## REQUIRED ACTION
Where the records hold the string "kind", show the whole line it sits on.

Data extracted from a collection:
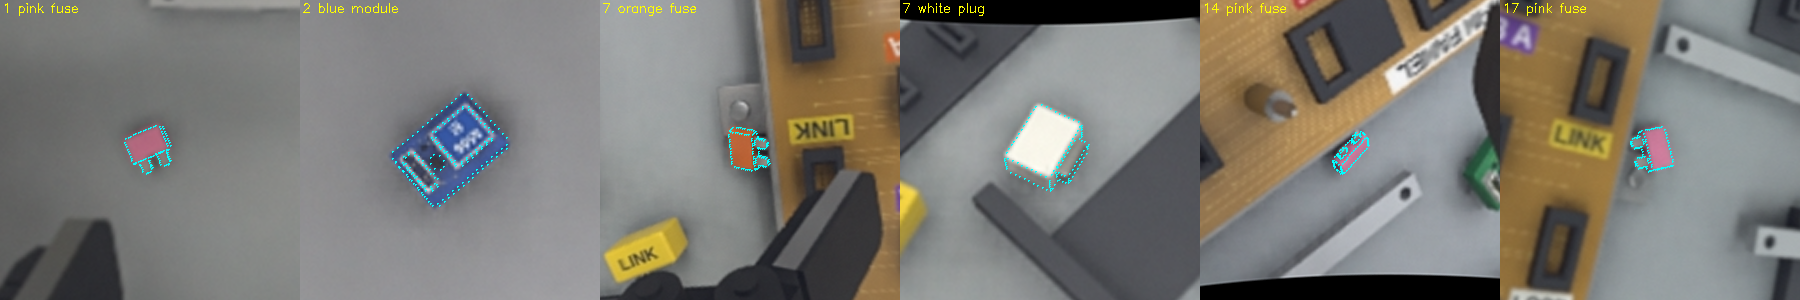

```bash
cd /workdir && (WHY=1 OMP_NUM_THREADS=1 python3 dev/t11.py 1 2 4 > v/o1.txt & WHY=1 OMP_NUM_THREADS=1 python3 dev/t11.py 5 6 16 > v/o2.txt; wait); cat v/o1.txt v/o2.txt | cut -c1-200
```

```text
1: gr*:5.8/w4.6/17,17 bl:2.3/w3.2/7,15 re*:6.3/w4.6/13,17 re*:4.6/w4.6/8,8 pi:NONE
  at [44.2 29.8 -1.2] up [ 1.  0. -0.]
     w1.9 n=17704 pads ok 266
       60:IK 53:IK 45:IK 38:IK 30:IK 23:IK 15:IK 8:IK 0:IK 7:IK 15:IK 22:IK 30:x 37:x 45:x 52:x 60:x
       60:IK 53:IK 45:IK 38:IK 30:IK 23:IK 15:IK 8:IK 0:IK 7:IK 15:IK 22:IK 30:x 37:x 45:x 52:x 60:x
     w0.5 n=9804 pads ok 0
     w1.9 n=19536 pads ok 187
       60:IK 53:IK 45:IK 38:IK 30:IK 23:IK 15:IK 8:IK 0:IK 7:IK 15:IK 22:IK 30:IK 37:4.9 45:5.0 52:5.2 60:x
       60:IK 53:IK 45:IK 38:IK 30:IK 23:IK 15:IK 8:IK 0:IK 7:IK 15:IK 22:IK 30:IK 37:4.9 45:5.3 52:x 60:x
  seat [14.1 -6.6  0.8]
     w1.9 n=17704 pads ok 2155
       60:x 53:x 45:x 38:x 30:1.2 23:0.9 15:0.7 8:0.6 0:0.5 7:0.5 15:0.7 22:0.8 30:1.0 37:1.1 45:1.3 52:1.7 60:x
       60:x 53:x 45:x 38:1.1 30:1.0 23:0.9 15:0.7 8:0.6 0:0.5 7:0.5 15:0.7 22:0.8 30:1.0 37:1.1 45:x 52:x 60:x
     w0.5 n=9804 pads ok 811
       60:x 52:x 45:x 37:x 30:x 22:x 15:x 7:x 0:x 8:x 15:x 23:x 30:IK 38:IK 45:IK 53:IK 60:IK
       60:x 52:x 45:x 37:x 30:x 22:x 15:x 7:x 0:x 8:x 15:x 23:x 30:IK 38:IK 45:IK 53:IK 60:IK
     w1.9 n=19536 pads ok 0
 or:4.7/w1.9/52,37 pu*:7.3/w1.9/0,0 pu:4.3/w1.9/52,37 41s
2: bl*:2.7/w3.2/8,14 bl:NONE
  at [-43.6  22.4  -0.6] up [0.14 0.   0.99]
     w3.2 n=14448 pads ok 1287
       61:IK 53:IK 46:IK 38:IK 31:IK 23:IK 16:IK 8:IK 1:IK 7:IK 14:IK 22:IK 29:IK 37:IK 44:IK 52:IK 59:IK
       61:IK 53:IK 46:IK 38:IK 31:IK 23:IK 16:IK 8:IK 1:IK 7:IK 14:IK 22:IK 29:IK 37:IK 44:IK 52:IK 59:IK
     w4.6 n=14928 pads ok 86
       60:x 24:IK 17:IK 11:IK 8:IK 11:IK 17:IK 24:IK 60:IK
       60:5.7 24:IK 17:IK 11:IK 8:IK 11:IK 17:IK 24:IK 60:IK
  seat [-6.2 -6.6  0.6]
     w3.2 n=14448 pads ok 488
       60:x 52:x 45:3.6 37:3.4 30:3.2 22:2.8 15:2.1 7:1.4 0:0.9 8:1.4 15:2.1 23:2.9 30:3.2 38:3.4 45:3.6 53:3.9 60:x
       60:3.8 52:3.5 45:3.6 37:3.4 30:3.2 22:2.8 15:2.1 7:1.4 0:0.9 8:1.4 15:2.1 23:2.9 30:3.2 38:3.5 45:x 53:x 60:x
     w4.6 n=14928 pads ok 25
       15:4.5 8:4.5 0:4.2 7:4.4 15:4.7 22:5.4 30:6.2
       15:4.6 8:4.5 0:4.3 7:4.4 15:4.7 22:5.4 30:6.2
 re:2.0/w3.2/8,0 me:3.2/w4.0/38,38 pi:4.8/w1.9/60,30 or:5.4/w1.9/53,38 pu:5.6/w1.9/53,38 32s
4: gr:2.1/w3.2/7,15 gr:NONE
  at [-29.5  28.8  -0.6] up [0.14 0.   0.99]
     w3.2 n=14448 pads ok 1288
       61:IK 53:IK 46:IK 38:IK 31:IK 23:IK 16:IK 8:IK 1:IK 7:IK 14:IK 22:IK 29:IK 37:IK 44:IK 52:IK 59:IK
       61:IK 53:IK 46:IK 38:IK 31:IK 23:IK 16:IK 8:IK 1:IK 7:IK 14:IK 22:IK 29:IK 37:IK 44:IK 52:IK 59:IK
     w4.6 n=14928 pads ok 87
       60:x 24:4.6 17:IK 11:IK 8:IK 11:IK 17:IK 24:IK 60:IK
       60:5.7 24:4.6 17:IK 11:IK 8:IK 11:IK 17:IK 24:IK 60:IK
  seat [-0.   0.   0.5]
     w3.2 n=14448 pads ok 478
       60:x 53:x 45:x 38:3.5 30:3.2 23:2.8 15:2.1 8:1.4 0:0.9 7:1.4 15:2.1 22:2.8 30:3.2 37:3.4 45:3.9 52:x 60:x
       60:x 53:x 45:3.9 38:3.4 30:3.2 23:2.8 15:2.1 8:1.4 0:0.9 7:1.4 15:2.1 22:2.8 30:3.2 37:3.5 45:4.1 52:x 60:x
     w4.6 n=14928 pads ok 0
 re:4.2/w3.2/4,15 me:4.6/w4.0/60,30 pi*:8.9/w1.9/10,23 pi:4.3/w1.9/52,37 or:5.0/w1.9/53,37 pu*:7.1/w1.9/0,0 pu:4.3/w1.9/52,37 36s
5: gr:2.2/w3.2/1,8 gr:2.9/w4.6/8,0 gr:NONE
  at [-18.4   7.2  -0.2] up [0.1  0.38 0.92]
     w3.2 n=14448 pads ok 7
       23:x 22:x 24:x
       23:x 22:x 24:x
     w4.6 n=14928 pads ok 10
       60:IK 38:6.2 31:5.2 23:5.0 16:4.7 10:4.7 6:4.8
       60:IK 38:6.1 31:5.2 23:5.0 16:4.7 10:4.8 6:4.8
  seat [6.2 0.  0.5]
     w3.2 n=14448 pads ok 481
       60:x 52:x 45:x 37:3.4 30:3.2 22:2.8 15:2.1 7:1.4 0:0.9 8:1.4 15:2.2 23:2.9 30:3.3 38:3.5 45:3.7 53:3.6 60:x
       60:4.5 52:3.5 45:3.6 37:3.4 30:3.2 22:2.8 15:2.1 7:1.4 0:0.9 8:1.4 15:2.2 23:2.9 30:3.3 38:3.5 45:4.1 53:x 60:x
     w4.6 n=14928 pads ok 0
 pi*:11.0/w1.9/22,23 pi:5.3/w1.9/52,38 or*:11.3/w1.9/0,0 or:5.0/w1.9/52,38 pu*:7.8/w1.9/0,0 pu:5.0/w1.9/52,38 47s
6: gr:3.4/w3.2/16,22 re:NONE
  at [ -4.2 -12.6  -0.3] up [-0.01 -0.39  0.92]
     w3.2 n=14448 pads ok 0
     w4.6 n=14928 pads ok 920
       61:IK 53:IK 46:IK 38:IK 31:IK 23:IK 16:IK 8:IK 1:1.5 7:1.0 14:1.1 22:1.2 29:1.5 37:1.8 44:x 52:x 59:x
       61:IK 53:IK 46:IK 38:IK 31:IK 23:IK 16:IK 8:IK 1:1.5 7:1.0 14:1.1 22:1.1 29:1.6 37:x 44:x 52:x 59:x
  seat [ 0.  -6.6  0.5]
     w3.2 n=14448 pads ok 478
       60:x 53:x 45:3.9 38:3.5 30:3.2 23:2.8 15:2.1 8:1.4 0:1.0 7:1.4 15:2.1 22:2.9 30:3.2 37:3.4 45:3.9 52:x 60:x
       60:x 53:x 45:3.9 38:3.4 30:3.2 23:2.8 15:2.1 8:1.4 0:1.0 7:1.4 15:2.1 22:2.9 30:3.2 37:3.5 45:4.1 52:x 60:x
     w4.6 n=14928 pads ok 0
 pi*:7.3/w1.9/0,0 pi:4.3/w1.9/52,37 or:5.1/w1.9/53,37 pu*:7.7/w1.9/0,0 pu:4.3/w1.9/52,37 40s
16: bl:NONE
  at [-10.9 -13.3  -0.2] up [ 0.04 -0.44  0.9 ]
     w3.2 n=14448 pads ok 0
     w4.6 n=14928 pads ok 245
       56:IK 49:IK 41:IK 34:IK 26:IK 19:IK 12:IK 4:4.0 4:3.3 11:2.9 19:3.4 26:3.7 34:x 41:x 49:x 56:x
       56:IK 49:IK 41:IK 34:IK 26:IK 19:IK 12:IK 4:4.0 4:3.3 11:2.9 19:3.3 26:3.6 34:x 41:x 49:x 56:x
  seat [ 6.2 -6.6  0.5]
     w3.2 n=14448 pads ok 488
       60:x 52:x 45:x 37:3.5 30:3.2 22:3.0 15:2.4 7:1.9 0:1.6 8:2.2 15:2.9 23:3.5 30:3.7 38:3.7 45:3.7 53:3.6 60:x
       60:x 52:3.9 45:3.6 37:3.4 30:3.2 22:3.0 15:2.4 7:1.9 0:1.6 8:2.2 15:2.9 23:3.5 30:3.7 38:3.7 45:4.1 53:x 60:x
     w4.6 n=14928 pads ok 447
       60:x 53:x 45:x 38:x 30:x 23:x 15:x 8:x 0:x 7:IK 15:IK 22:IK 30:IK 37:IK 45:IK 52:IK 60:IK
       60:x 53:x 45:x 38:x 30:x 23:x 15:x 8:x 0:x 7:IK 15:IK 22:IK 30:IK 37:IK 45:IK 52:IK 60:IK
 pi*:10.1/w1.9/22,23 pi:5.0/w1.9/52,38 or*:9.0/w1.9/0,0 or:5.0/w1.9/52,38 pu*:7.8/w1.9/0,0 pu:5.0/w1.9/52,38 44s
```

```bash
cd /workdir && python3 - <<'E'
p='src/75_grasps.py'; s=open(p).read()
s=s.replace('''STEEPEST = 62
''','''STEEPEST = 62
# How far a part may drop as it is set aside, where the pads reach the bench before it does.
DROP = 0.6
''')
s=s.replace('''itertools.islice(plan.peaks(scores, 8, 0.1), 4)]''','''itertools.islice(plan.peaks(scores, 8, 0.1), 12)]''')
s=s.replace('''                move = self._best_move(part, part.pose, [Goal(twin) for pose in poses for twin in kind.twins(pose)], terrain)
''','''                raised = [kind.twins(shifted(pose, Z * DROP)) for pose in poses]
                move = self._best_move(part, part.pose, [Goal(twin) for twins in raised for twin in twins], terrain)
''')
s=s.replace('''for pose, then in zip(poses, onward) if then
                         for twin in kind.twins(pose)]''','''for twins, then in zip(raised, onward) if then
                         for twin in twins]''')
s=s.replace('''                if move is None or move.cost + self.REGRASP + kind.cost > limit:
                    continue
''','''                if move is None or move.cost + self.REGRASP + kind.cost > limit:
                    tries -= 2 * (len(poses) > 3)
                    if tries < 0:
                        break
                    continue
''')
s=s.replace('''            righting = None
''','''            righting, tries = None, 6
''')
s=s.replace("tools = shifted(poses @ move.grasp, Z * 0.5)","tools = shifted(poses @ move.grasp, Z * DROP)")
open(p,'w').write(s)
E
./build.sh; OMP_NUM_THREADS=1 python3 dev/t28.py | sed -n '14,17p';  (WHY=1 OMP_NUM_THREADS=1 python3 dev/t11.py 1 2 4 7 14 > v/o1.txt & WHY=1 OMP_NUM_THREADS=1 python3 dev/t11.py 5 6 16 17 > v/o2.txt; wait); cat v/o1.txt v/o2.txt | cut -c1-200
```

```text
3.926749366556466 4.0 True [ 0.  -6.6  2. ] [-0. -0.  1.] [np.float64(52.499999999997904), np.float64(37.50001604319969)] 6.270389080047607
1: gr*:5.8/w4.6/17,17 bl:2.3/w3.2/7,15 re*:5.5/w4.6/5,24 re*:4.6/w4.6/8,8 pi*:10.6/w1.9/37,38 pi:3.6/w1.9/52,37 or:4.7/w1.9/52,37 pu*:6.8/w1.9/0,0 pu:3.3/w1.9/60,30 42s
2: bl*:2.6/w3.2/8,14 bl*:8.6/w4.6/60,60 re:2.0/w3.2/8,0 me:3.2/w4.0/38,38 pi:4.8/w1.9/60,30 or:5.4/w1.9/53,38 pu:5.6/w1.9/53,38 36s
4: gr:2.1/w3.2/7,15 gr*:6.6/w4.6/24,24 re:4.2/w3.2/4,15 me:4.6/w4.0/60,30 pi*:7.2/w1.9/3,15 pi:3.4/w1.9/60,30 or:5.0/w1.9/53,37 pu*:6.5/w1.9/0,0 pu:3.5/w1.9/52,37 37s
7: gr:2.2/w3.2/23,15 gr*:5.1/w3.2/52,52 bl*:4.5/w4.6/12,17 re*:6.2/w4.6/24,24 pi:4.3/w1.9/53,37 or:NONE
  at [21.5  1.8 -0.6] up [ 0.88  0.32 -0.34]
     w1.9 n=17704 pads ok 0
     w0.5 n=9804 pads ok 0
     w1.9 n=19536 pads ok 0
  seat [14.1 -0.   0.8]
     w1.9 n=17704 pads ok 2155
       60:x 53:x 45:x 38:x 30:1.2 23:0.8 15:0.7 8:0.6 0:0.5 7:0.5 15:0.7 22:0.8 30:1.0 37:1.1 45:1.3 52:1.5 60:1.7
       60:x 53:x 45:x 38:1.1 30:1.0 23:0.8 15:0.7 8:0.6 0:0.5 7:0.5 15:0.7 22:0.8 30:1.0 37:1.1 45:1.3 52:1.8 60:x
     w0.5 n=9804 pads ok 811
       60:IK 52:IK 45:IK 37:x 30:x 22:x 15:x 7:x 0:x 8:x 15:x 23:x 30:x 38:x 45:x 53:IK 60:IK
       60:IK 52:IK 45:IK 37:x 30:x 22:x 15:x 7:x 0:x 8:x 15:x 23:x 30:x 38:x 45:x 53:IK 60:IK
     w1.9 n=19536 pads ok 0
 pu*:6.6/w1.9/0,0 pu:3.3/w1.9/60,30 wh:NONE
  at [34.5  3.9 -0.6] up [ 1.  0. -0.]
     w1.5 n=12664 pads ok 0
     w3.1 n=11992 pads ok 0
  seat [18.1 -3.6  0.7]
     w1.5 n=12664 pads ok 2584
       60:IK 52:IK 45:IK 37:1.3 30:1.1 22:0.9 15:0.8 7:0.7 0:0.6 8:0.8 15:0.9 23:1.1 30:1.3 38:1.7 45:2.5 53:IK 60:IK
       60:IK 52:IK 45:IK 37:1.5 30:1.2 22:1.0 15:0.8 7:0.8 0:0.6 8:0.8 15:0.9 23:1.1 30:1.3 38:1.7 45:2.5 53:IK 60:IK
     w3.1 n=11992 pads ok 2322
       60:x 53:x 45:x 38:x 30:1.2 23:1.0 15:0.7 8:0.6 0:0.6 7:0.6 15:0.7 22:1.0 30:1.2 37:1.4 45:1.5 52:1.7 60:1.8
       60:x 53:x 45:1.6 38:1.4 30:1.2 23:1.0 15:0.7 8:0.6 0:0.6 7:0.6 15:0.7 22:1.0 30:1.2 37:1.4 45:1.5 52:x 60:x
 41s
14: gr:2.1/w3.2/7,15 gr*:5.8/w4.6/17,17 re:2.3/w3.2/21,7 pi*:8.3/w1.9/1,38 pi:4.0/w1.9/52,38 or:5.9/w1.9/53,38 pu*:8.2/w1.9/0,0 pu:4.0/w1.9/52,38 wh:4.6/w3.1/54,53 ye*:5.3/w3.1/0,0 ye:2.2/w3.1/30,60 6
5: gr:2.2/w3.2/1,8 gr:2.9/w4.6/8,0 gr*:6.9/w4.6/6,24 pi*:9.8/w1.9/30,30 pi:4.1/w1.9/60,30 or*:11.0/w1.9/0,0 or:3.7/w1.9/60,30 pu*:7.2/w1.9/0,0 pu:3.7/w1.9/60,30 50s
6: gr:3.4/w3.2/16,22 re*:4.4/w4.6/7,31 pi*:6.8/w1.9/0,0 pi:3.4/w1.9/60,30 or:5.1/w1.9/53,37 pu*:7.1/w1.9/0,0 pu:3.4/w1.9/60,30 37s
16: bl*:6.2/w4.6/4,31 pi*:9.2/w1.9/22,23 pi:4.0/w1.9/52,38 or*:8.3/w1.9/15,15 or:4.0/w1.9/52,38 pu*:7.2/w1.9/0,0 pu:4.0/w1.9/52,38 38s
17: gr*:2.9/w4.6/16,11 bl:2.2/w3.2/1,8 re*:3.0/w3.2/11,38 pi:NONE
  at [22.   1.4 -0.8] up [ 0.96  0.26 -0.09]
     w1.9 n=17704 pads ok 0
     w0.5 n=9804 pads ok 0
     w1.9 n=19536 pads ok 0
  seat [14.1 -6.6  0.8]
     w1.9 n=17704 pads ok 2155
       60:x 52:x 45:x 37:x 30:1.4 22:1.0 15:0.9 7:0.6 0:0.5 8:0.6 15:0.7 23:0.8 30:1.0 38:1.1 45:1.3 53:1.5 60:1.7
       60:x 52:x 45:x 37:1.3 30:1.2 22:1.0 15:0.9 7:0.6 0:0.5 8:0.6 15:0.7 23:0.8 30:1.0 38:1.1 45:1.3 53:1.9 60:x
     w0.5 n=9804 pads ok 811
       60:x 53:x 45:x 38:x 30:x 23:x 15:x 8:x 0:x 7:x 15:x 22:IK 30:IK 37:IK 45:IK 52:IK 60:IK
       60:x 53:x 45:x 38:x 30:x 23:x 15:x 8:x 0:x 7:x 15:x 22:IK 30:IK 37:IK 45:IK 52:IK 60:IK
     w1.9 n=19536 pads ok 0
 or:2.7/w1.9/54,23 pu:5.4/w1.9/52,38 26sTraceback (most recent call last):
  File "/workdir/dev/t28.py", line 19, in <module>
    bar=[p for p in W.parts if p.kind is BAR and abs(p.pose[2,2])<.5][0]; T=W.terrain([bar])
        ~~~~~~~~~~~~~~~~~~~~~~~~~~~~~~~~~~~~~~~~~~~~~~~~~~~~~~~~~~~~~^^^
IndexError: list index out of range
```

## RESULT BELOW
s=s.replace('''                move = self._best_move(part, part.pose, [Goal(twin) for pose in poses for twin in kind.twins(pose)], terrain)
''','''                raised = [kind.twins(shifted(pose, Z * DROP)) for pose in poses]
                         for twin in kind.twins(pose)]''','''for twins, then in zip(raised, onward) if then
s=s.replace('''                if move is None or move.cost + self.REGRASP + kind.cost > limit:
''','''                if move is None or move.cost + self.REGRASP + kind.cost > limit:
    bar=[p for p in W.parts if p.kind is BAR and abs(p.pose[2,2])<.5][0]; T=W.terrain([bar])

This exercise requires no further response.